September 09, 2012 4:58pm
Promoting GE crops? This is nonsense. There are SO many problems with genetic engineering that I could go on all night. People, we need to stop expecting "new technology" to make it possible to continue to live like kings and queens. Yes, royalty. Let's bring ourselves down several pegs and make do with less. Technology may come up with some solutions but it's a myth that it can ever make up for the loss of our most favorite drug, OIL. Find your neighbors and start enjoying simpler pleasures like ... talking to each other? Making jam together? It's only been the last 200 years of human history that, accumulated, have had this devastating affect on our planetary home and on our societal cohesion. Let's reclaim some old values along with a little bit of new technology. Everyone will live better. Check out http://transitionus.org
September 09, 2012 1:28pm
HMMM ...and not a single word here about HEMP, which is an oily WEED which can grow in gravel (so no need for it to impinge on farmlands).
It's also been touted as yielding six TIMES as much energy as corn-based ethanol.
So, what about it, Jim Lane?!
;-)
September 09, 2012 12:02pm
This article is very interesting especially on high yield ethanol production.
However, propaganda of prohibition again keeps secret a plant that is drought resistant, will grow in any climate from arctic circle to antarctic circle, in soil that few crops could survive, produce more biomass per acre than the 6 closest competing crop combined, plus produce more terpines (natures cloud seeding chemical), plus remove more CO2 from the air sequestering more carbon in it's deep root system and release more oxygen, plus from the seed, extract 40% oil by weight for biodiesel with a residue protien powder that is the only botanical source of all essential amino acids and protiens human beings require. Have guessed what this amazing crop is? Here are a couple more clues. It was required by law for farmers to grow in American colonies and helped win WWII despite the fact it has been illegal to grow in the U.S. since 1936. And we import $400 million worth per year from Canada and other countries.
It is cannabis hemp.
If this scares you please look up. "Jackherer.com" for other 20,000+ uses of cannabis and "Granny Storm Crow'
s List " for an 800+ page bibliography of the medical benefits
September 09, 2012 9:53am
What a confusing article and from the Media souce that paints Monsanto as a satan. People are not getting enough calories with the right blend of fats, proteins and nurients due to breeding plants and animals to grow at 3 to 4 times their normal rates. Quicker to market, quicker to profit, all about the money. Yet this article touts foods lower in calories and lower in fat? And this is a good thing? No it is not. Much of the world is suffering from malnutrician as it is. We need to go back to crops with fat, protein, and calorie content of the 1800's not more franken-foods. There is a reason why large herbavoirs spend so much time eating.

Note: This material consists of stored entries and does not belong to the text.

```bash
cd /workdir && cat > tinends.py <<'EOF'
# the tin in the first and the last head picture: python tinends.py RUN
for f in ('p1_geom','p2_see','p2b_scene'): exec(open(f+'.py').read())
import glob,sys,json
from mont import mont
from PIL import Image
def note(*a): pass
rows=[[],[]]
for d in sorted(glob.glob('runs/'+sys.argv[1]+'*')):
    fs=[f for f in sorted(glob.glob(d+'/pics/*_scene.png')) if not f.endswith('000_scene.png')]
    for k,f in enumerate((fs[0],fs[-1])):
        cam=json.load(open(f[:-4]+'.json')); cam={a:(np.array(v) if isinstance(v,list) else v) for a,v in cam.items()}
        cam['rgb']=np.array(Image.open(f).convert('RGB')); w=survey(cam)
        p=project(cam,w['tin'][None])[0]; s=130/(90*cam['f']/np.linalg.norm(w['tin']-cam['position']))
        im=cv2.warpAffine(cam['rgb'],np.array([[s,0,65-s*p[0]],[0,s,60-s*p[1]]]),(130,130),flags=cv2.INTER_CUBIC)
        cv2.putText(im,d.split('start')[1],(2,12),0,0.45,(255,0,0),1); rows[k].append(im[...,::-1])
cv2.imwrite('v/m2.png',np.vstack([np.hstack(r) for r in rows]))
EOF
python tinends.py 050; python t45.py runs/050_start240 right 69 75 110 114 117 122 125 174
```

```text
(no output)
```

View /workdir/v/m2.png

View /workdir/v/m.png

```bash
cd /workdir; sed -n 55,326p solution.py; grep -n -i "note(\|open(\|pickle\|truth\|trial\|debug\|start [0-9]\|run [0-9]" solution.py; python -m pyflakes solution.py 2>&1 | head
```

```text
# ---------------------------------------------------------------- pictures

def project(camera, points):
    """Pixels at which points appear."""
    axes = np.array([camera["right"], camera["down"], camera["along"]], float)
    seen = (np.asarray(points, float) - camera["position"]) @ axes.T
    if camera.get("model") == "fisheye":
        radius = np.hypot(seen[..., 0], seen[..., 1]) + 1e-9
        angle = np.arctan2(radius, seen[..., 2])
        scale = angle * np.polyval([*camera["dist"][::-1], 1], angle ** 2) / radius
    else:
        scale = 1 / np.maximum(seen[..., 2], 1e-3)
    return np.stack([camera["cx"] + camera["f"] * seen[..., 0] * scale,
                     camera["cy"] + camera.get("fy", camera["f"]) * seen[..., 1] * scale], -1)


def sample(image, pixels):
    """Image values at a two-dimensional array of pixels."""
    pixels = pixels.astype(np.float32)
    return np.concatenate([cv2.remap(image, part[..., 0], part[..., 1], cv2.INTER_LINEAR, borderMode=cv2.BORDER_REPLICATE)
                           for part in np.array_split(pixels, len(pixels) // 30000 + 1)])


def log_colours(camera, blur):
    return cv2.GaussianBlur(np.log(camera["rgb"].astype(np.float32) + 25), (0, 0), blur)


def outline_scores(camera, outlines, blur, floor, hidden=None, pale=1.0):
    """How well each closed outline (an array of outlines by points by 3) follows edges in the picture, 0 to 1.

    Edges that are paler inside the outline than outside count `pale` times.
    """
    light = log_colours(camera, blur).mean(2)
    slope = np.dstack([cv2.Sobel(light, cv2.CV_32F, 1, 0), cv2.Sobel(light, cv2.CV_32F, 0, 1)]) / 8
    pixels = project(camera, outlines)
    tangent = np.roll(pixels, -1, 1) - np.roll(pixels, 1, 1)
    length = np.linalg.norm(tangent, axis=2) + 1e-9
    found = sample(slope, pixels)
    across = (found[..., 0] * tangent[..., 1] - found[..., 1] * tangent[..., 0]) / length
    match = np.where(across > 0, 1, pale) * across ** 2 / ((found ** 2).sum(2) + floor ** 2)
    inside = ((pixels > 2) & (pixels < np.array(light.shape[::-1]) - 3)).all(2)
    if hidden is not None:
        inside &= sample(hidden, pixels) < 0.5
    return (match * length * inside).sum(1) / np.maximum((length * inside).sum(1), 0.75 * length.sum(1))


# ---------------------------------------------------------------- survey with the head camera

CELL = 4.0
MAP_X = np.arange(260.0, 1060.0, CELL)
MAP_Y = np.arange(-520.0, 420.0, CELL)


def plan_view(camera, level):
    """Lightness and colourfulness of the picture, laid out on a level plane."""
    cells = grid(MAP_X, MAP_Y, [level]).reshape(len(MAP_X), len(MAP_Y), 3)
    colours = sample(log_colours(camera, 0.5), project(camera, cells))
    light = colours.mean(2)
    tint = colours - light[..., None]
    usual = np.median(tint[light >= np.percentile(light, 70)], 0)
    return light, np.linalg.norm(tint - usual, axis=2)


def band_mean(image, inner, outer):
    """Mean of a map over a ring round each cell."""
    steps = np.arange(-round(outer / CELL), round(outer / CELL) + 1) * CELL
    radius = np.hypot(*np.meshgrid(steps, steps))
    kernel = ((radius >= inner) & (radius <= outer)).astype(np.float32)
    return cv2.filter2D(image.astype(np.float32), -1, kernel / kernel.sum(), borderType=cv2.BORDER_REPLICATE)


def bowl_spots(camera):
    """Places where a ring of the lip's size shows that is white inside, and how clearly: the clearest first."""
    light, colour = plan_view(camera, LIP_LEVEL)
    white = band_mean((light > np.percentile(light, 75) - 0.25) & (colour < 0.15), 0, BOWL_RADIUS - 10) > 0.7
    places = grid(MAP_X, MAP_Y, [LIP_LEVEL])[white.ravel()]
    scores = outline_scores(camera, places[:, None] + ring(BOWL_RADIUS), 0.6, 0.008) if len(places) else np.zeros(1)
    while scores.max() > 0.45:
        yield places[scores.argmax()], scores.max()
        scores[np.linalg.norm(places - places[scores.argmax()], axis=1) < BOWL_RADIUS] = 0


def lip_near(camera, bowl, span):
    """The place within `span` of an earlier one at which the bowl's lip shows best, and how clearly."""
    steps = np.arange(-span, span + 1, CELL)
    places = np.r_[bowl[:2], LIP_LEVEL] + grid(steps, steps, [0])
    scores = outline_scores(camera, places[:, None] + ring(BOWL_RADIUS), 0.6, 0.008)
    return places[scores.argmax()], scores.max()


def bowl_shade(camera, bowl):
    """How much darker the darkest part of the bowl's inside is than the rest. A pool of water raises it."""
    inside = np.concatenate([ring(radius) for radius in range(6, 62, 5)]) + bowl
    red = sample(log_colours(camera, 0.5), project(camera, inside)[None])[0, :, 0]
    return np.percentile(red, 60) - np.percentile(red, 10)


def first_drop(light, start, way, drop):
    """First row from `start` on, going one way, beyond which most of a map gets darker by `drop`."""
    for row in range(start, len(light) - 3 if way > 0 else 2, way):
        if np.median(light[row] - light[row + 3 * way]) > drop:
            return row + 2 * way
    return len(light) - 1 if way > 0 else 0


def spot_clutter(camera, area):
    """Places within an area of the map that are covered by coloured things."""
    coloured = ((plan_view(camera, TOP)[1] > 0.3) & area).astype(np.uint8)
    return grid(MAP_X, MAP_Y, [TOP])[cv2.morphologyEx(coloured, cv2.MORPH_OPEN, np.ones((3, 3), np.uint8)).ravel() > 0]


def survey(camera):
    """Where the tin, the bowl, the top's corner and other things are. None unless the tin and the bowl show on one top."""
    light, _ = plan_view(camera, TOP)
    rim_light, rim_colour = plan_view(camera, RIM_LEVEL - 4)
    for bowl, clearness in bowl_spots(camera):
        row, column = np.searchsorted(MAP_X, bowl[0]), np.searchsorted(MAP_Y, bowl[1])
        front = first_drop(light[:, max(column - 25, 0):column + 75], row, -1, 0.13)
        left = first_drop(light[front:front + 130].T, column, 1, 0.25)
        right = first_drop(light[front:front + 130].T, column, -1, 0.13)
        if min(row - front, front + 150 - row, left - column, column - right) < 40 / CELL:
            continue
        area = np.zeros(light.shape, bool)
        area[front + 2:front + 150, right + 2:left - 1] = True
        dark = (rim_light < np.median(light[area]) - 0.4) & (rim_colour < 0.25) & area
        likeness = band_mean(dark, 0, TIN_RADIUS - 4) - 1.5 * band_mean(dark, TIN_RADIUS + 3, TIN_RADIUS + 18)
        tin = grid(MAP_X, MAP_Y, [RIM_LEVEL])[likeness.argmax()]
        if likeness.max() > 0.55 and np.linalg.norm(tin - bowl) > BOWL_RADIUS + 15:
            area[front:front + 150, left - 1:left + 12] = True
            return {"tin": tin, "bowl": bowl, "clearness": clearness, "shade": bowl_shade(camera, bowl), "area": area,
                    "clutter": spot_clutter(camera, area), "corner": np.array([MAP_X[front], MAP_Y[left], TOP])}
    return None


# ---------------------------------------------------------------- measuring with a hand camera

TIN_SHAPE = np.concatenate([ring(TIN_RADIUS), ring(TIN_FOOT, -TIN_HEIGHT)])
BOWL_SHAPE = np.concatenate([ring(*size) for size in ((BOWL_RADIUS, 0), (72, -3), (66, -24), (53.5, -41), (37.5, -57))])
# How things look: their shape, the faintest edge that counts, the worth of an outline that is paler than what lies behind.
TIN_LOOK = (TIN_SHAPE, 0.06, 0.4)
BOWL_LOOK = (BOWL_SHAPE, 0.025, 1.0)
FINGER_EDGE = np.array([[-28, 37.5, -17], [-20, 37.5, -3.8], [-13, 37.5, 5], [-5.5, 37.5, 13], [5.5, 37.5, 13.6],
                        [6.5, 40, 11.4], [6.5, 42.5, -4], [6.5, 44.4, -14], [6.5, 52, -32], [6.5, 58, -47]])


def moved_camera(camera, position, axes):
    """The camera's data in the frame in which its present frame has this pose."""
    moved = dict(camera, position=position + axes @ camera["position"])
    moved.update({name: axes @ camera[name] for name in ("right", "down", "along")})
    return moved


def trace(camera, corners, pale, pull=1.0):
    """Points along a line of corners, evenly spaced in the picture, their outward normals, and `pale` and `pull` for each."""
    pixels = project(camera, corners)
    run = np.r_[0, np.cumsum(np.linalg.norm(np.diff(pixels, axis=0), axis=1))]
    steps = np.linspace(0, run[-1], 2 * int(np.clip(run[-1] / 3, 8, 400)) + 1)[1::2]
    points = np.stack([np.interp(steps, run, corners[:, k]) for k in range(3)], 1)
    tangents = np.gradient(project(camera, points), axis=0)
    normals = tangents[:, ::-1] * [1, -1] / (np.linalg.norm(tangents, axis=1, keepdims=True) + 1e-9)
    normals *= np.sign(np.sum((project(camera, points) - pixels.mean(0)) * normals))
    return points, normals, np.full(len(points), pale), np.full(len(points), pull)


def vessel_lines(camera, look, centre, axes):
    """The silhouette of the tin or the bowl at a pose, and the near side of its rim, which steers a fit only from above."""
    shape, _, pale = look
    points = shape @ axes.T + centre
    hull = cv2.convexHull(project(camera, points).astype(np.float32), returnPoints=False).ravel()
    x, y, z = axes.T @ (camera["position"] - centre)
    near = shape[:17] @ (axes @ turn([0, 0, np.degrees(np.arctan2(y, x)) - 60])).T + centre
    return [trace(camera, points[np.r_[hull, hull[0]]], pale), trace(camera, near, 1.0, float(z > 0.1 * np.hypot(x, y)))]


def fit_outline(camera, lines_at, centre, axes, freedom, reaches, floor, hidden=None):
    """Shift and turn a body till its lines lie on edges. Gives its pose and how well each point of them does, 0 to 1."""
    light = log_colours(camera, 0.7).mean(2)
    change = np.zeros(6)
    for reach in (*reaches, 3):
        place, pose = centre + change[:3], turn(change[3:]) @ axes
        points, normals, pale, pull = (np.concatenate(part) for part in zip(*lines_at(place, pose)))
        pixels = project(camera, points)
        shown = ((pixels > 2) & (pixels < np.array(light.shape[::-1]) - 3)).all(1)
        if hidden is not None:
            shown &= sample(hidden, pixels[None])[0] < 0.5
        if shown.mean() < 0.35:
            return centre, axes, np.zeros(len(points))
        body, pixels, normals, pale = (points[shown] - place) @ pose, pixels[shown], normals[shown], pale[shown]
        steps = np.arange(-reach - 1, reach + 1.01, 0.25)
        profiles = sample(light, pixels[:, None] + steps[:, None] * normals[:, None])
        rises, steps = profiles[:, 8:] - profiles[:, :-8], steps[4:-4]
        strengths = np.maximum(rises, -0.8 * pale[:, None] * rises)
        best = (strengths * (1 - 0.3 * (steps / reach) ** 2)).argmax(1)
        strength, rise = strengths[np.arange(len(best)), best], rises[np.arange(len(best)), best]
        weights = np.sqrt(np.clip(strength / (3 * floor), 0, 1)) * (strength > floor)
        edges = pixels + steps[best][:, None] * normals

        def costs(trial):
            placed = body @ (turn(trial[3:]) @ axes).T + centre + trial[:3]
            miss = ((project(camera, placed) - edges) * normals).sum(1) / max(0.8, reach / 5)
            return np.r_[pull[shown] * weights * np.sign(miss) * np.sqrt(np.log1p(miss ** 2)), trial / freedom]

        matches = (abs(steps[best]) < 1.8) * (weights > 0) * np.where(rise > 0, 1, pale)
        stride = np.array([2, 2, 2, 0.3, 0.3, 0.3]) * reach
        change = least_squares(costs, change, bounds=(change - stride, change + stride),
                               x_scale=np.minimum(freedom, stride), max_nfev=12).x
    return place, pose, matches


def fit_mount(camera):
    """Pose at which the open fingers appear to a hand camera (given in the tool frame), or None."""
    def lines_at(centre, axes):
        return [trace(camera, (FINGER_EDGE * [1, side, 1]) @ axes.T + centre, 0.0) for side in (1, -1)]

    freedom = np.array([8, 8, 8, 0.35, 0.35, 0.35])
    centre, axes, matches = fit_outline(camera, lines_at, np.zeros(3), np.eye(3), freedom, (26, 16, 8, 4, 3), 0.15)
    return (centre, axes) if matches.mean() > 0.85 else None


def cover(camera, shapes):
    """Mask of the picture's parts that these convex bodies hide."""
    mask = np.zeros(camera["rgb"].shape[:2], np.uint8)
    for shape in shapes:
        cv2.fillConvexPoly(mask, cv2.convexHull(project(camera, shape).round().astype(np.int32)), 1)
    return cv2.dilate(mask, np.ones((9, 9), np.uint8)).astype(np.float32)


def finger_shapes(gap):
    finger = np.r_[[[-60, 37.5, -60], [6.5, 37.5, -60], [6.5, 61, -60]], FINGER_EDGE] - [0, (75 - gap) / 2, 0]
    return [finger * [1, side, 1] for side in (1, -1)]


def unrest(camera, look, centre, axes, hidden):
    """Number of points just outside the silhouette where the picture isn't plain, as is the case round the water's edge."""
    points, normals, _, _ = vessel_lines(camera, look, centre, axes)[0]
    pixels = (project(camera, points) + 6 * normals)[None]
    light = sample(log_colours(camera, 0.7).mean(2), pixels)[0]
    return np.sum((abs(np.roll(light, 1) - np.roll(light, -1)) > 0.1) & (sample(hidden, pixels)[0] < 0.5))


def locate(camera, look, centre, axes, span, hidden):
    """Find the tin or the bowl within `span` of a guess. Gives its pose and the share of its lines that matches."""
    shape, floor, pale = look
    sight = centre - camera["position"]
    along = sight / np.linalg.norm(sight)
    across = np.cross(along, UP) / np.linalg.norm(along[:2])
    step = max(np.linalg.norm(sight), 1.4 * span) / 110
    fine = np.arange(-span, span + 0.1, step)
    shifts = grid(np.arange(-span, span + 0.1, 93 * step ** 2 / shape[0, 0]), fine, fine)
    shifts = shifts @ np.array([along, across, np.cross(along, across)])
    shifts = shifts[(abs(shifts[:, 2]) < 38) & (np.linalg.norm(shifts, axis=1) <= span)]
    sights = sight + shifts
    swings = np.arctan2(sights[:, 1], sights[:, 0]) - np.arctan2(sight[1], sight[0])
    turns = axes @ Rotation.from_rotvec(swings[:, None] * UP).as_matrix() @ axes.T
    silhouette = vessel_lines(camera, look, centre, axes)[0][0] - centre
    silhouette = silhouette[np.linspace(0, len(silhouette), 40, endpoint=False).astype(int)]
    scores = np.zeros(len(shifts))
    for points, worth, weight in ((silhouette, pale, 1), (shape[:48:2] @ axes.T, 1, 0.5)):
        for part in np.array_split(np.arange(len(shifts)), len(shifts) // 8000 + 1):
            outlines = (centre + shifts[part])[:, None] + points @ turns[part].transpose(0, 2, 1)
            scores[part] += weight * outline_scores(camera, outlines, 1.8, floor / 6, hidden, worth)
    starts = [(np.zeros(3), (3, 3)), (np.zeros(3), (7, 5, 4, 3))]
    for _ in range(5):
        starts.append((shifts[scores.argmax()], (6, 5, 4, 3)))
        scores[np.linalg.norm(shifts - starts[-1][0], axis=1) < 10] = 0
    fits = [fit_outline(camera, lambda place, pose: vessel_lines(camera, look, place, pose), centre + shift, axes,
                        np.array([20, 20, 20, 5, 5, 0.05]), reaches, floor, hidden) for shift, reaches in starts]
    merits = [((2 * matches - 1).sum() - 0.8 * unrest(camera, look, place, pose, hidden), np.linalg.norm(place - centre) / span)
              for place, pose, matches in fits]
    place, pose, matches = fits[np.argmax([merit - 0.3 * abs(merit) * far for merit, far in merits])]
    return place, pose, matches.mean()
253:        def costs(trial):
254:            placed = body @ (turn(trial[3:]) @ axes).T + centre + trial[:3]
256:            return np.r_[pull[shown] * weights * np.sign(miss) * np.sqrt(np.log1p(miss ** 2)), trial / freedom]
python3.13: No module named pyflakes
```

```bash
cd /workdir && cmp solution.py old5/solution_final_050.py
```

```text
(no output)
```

Let's go plant crops on waste lands? Yeah, that's such a great idea. They are "waste" lands for a reason. Unless you are talking about subdivisions which were built on prime farmland. Let's tear down the cookie cutter houses and move them to the waste lands where nothing can grow and restore the farms to the good land.
I understand that Mr. Lane is from the fuels industry, but did anybody bother to read beyond the headline before posting it? The part of alternative means to produce ethanol were interesting and wish he would have focused on Six Ways to Improve Ethanol Production.
September 09, 2012 9:21am
There is one more tiny little idea: CONSUME LESS !
September 09, 2012 9:57am
Not in America, that is Blasphemy. Isn't it any wonder why you don't hear about Zero Energy homes and buildings like they have in Germany? Or why we still use gasoline rather than diesel which gets better mpg?
Spend your way to prosperity. Debt = riches and wealth.